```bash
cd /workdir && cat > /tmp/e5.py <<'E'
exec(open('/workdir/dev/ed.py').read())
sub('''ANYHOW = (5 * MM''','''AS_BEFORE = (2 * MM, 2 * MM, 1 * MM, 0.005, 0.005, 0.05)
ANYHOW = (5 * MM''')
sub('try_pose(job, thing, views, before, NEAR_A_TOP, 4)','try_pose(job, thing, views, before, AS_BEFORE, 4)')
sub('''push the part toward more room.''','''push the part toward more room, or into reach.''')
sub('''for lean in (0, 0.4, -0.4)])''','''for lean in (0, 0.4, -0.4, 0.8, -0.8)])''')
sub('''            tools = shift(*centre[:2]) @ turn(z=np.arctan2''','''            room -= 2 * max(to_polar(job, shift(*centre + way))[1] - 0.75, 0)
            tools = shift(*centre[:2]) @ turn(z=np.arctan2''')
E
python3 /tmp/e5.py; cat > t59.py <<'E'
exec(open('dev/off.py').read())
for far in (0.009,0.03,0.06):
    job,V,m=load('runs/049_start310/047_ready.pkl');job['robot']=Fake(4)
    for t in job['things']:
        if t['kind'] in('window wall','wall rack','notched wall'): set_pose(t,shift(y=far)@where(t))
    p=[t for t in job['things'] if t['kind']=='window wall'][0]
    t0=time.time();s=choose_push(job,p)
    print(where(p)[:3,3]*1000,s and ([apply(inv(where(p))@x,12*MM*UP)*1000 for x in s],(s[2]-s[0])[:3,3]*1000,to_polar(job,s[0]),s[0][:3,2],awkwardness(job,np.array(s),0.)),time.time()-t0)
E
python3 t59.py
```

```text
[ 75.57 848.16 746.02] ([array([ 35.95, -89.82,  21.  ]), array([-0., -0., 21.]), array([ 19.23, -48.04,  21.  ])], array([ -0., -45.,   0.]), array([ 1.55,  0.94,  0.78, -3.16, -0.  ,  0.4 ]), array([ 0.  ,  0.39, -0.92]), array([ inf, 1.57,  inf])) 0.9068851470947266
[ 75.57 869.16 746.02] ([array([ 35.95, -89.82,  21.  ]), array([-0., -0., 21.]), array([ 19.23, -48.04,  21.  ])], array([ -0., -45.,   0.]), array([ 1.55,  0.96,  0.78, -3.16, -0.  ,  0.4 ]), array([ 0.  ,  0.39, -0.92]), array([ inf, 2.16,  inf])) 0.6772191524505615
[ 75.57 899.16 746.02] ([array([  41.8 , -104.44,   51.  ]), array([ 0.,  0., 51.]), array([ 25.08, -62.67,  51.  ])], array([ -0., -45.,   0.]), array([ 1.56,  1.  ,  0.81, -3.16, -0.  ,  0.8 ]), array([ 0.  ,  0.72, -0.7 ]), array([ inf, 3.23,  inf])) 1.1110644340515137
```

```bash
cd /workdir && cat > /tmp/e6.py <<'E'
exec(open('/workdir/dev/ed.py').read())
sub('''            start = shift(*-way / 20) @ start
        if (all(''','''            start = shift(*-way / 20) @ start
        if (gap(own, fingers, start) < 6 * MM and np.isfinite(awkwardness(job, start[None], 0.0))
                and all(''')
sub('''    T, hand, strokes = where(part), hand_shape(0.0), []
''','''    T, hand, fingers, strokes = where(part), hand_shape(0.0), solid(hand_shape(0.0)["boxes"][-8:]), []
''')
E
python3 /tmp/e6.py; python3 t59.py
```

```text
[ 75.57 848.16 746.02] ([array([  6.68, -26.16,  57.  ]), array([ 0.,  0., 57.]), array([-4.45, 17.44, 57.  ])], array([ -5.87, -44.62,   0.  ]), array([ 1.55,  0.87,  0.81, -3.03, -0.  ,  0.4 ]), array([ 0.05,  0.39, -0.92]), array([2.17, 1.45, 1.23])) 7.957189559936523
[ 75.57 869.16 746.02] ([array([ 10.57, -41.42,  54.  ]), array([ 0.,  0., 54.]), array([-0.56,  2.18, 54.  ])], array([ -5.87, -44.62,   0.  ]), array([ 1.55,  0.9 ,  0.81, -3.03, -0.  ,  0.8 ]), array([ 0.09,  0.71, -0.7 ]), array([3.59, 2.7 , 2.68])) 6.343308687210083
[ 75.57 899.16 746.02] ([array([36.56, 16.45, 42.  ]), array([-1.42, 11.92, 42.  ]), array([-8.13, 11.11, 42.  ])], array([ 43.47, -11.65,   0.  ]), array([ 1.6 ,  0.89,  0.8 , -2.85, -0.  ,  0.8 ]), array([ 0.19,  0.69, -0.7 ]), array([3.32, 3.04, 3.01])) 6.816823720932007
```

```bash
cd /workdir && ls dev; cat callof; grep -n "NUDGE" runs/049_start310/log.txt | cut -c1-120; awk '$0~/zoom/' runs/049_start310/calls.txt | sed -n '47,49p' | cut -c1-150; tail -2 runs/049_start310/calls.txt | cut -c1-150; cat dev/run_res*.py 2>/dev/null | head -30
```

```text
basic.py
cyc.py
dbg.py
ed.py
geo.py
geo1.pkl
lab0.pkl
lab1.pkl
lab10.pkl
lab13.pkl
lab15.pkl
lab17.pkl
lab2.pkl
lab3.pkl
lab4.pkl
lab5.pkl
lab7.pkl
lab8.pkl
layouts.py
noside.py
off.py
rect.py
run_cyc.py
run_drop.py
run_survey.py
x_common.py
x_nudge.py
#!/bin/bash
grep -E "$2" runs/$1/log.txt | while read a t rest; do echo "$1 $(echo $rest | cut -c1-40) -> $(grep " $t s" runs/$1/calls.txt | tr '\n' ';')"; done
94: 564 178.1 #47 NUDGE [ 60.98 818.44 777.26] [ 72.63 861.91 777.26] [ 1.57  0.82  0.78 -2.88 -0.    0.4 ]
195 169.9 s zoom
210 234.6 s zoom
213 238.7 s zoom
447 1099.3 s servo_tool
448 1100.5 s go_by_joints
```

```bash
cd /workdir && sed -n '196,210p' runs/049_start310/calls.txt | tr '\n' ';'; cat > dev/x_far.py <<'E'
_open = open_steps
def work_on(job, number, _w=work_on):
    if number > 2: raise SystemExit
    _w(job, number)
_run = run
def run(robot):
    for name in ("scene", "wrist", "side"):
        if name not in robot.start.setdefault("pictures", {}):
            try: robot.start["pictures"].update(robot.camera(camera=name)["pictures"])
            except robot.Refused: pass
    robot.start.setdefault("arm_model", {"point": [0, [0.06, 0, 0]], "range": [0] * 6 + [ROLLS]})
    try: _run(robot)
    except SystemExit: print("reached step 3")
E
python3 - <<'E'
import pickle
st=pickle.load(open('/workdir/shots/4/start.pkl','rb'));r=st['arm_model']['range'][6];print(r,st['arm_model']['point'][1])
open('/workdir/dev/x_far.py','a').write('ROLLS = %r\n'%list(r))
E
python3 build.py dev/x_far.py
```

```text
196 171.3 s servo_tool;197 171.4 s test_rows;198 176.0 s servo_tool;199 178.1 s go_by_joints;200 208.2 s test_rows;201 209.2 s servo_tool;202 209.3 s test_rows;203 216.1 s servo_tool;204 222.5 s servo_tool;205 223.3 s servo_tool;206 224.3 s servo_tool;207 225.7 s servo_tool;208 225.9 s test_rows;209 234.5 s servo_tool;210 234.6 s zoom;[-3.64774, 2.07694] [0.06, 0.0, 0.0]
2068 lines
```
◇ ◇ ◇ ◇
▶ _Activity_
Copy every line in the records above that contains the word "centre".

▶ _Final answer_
sub('''            tools = shift(*centre[:2]) @ turn(z=np.arctan2''','''            room -= 2 * max(to_polar(job, shift(*centre + way))[1] - 0.75, 0)
            tools = shift(*centre[:2]) @ turn(z=np.arctan2''')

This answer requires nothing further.